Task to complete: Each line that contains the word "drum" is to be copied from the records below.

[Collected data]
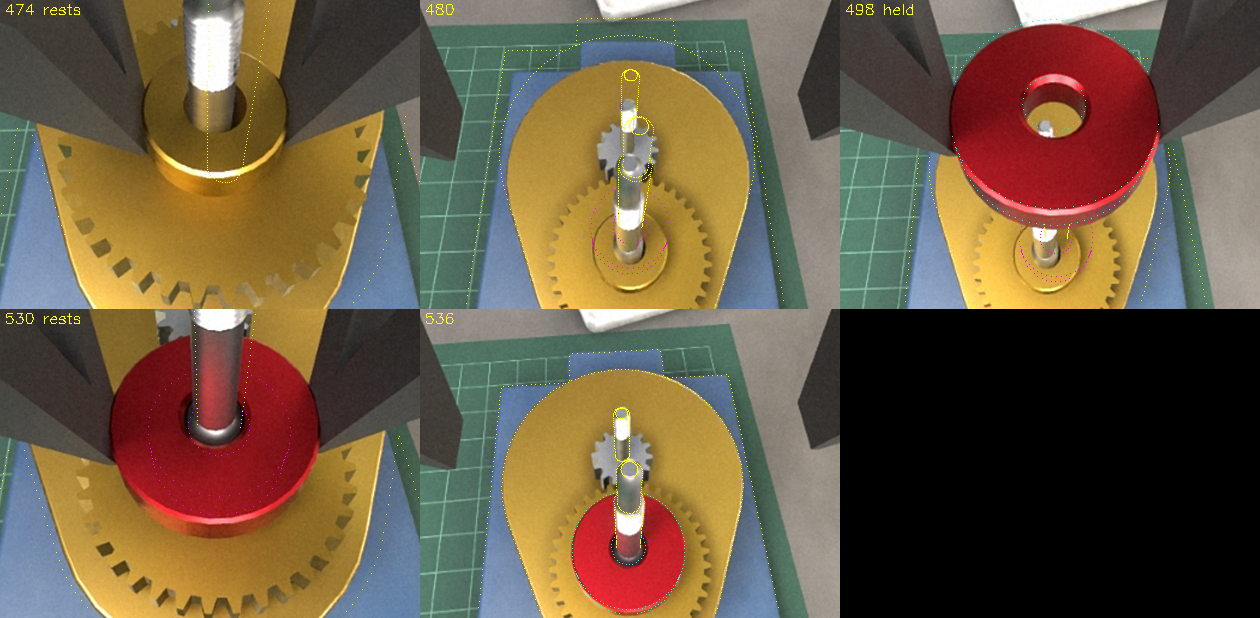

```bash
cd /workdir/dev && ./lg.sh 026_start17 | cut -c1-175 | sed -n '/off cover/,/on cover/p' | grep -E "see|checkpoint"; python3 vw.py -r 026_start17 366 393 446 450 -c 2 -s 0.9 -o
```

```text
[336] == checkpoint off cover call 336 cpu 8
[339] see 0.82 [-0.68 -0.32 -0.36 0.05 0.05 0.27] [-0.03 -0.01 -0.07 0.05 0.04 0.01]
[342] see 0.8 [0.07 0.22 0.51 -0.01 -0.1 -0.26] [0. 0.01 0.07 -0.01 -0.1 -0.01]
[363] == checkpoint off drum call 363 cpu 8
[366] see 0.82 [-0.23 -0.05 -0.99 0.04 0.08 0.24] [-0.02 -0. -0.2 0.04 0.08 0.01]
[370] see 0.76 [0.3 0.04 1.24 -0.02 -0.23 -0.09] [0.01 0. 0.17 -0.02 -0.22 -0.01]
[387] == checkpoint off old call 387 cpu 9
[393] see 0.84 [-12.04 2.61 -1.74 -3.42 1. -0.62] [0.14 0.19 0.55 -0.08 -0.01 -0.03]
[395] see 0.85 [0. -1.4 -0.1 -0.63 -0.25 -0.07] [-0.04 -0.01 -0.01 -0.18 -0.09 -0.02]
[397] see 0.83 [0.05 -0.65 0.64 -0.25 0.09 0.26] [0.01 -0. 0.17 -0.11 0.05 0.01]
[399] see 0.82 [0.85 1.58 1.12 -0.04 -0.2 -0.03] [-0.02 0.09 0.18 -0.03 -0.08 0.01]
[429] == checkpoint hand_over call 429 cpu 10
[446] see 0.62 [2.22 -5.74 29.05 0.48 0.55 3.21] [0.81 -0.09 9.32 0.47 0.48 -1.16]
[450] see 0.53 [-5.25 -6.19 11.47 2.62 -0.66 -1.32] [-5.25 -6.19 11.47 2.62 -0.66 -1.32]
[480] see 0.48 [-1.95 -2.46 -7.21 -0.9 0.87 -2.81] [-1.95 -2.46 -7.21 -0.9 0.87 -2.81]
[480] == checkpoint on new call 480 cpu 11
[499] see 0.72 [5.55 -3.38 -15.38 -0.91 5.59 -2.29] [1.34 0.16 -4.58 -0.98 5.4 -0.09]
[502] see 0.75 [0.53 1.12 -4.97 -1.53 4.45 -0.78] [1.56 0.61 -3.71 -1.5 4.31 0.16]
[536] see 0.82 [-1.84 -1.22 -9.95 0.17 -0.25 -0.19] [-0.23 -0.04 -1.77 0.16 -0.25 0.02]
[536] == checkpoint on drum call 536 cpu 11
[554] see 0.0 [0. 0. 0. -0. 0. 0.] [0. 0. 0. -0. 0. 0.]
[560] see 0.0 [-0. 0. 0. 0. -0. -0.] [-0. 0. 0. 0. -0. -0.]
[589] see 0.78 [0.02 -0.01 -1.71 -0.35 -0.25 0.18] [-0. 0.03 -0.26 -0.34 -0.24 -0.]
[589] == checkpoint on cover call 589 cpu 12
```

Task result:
[363] == checkpoint off drum call 363 cpu 8
[536] == checkpoint on drum call 536 cpu 11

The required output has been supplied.